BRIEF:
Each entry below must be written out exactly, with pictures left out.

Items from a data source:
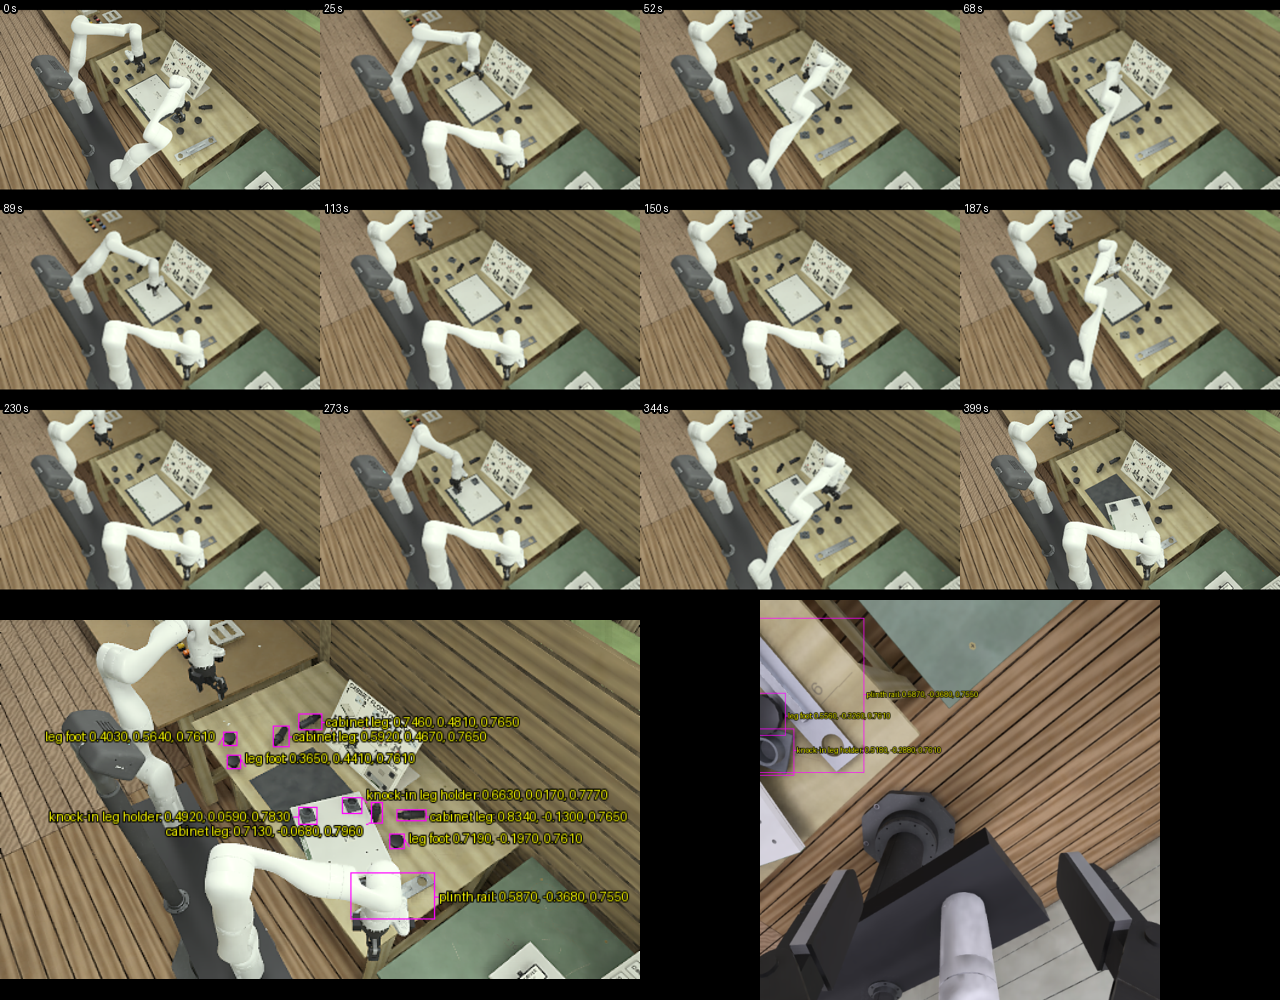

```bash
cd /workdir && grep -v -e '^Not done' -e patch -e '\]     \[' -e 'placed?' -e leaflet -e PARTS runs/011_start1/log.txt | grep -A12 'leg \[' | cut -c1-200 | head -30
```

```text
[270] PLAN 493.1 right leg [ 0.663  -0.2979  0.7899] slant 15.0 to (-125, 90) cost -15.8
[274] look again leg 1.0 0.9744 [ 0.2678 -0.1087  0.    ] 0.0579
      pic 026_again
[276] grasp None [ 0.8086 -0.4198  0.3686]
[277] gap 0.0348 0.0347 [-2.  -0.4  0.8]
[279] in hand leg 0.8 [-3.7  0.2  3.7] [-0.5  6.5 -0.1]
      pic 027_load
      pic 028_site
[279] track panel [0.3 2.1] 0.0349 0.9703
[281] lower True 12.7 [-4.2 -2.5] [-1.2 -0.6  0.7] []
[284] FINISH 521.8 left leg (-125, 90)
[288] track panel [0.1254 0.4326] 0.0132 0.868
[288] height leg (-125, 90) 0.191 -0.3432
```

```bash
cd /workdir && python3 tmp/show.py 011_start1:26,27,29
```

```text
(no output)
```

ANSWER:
```bash
cd /workdir && grep -v -e '^Not done' -e patch -e '\]     \[' -e 'placed?' -e leaflet -e PARTS runs/011_start1/log.txt | grep -A12 'leg \[' | cut -c1-200 | head -30
```

```text
[270] PLAN 493.1 right leg [ 0.663  -0.2979  0.7899] slant 15.0 to (-125, 90) cost -15.8
[274] look again leg 1.0 0.9744 [ 0.2678 -0.1087  0.    ] 0.0579
      pic 026_again
[276] grasp None [ 0.8086 -0.4198  0.3686]
[277] gap 0.0348 0.0347 [-2.  -0.4  0.8]
[279] in hand leg 0.8 [-3.7  0.2  3.7] [-0.5  6.5 -0.1]
      pic 027_load
      pic 028_site
[279] track panel [0.3 2.1] 0.0349 0.9703
[281] lower True 12.7 [-4.2 -2.5] [-1.2 -0.6  0.7] []
[284] FINISH 521.8 left leg (-125, 90)
[288] track panel [0.1254 0.4326] 0.0132 0.868
[288] height leg (-125, 90) 0.191 -0.3432
```

```bash
cd /workdir && python3 tmp/show.py 011_start1:26,27,29
```

```text
(no output)
```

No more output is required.